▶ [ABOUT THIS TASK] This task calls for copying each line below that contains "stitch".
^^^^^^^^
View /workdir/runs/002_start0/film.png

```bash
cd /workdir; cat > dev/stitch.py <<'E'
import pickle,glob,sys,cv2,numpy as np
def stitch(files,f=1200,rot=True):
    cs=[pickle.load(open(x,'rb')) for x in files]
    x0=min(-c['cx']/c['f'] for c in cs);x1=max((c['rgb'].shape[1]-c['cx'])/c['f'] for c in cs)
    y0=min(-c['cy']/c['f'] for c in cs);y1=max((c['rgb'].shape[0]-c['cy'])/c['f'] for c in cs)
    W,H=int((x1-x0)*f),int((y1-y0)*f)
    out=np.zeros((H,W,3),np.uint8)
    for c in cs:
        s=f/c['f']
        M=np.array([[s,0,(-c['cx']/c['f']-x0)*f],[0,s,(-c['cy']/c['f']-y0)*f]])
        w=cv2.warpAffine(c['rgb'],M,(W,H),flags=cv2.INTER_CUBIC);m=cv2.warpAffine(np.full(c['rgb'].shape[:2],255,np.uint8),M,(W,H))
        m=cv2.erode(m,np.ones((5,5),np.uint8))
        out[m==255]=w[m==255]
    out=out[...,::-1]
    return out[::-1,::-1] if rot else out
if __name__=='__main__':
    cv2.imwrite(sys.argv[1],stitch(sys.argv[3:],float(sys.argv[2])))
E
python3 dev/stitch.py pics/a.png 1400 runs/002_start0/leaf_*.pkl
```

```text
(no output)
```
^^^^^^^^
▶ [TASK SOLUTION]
cd /workdir; cat > dev/stitch.py <<'E'
def stitch(files,f=1200,rot=True):
    cv2.imwrite(sys.argv[1],stitch(sys.argv[3:],float(sys.argv[2])))
python3 dev/stitch.py pics/a.png 1400 runs/002_start0/leaf_*.pkl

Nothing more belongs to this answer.